Dans une évaluation sévère qui a fait des vagues dans les cercles économiques canadiens, l’ancien gouverneur de la Banque du Canada, Mark Carney, a averti que le pays doit se préparer à d’importantes perturbations commerciales si Donald Trump retourne à la Maison-Blanche. S’exprimant avec une urgence manifeste lors d’un récent forum économique à Toronto, Carney a expliqué comment une potentielle seconde administration Trump pourrait fondamentalement remodeler le paysage économique nord-américain.
“Il n’y a aucune ambiguïté sur les objectifs,” a déclaré Carney, sa voix portant le poids de quelqu’un qui a déjà navigué à travers des crises économiques mondiales. “Trump a clairement indiqué que la correction des déséquilibres commerciaux serait une politique fondamentale, avec le Canada directement dans sa ligne de mire.”
L’avertissement survient alors que les responsables canadiens élaborent discrètement des plans d’urgence pour une éventuelle victoire de Trump en novembre. Selon des sources gouvernementales de haut niveau, les stratèges d’Ottawa envisagent des scénarios qui semblaient autrefois impensables, y compris la possibilité que l’Amérique se retire de l’Accord Canada-États-Unis-Mexique (ACEUM) qui a remplacé l’ALENA durant le premier mandat de Trump.
Carney, qui a également été gouverneur de la Banque d’Angleterre avant de devenir envoyé spécial de l’ONU pour l’action climatique et le financement, a souligné la rhétorique constante de Trump sur les déficits commerciaux. “Son attention n’a jamais faibli,” a expliqué Carney. “L’excédent commercial du Canada avec les États-Unis, particulièrement dans des secteurs clés comme la fabrication et les ressources naturelles, nous rend vulnérables à des actions ciblées.”
Les chiffres soulignent cette vulnérabilité. Le Canada a exporté environ 489 milliards de dollars en marchandises vers les États-Unis en 2023, tout en important 368 milliards – créant un excédent commercial qui a maintes fois suscité les critiques de Trump. Les analyses économiques indiquent que toute perturbation de cette relation commerciale pourrait potentiellement réduire le PIB canadien jusqu’à 2,5 pour cent en un an.
Les experts de l’industrie notent que certains secteurs font face à des risques particulièrement aigus. “La fabrication automobile, le bois d’œuvre et les exportations d’énergie feraient probablement face à une pression immédiate sous une administration Trump,” a expliqué Dre Elaine Thompson, économiste du commerce à l’Université de Toronto. “Ces industries représentent l’épine dorsale de l’économie d’exportation du Canada et emploient des centaines de milliers de travailleurs.”
L’avertissement de Carney s’étend au-delà des barrières commerciales traditionnelles.

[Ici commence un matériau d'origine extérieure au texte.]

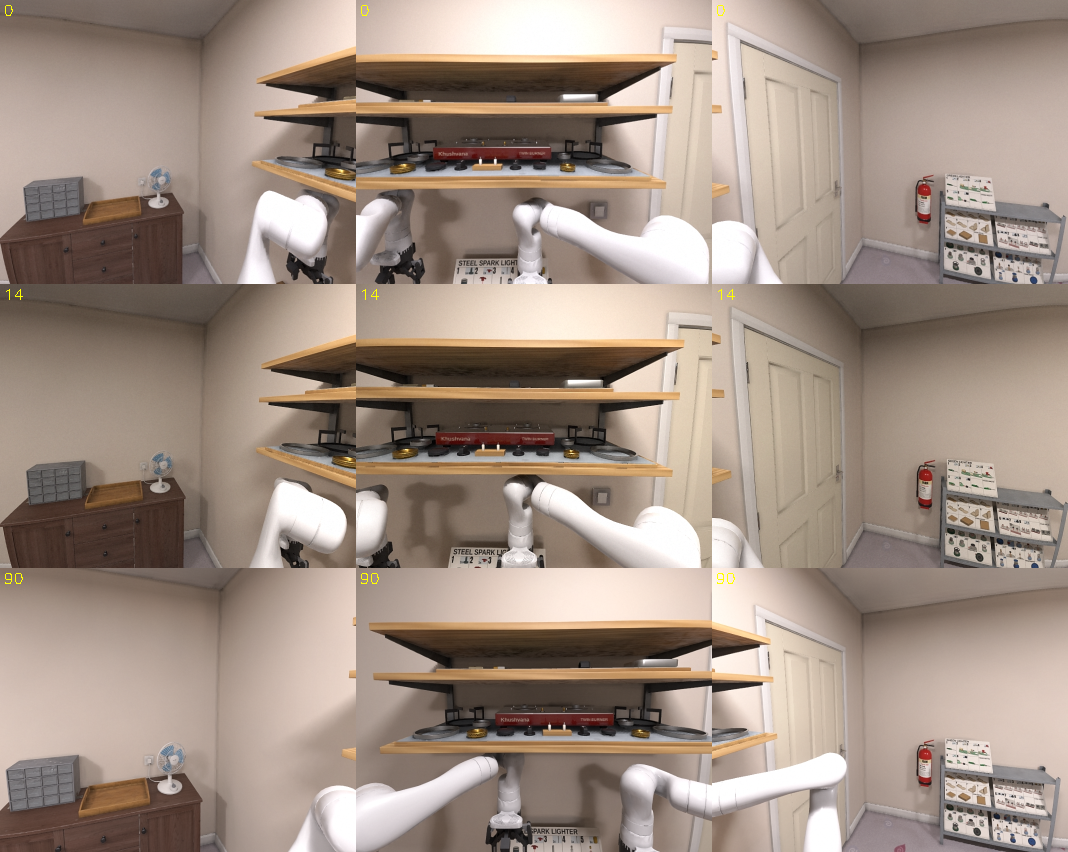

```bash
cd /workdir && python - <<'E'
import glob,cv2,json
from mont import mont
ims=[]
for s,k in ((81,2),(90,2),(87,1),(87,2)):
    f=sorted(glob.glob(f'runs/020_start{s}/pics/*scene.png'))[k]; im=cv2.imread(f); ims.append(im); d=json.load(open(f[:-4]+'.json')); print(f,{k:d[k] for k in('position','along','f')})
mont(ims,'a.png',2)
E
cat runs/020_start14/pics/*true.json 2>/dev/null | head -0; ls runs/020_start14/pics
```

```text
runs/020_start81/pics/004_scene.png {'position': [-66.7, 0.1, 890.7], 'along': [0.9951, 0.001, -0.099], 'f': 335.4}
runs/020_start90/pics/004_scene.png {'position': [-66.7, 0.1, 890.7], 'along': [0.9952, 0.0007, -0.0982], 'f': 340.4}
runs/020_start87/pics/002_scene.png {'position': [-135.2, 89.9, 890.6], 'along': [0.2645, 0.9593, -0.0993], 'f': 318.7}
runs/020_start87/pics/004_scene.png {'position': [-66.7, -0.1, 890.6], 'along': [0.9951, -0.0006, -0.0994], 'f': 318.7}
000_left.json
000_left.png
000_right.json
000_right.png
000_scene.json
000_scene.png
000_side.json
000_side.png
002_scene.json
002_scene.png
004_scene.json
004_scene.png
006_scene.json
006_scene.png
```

Il a souligné comment les différends commerciaux modernes peuvent être menés par des changements réglementaires, des politiques d’approvisionnement, et même des dispositions de sécurité. “Les outils disponibles pour perturber le commerce se sont multipliés,” a noté Carney. “Les tarifs ne sont que le début.”
Ce qui rend l’intervention de Carney particulièrement remarquable est sa réputation de commentateur mesuré. En tant que figure qui a soigneusement maintenu des relations à travers le spectre politique, son évaluation directe suggère une préoccupation sincère parmi les décideurs économiques concernant la vulnérabilité commerciale du Canada.
La vice-première ministre Chrystia Freeland, répondant aux questions sur les commentaires de Carney, a souligné les efforts de diplomatie commerciale du Canada. “Nous avons activement renforcé les relations aux niveaux étatique et local à travers l’Amérique,” a déclaré Freeland. “Cette administration comprend que neuf millions d’emplois américains dépendent du commerce avec le Canada.”
Cependant, des analystes politiques se demandent si de tels arguments économiques rationnels résonneraient avec une potentielle administration Trump davantage motivée par le symbolisme politique que par des calculs économiques traditionnels.
Carney a conseillé aux entreprises canadiennes de diversifier leurs marchés d’exportation tout en approfondissant simultanément leur présence américaine. “Les entreprises canadiennes devraient envisager d’établir ou d’élargir leurs opérations aux États-Unis,” a-t-il suggéré. “Avoir une empreinte physique au sud de la frontière fournit à la fois une assurance politique et économique.”
L’ancien banquier central a également exhorté le gouvernement fédéral à renforcer les mécanismes de réponse coordonnée avec les provinces et les secteurs industriels clés, notant que “la meilleure défense du Canada sera une action unifiée.”
Alors que les responsables canadiens se préparent à un avenir commercial incertain, la question fondamentale demeure : un pays qui réalise près de 75% de ses exportations avec un seul partenaire peut-il efficacement s’isoler des caprices politiques de ce marché? Ou est-il temps pour le Canada de repenser fondamentalement sa position dans l’ordre économique mondial?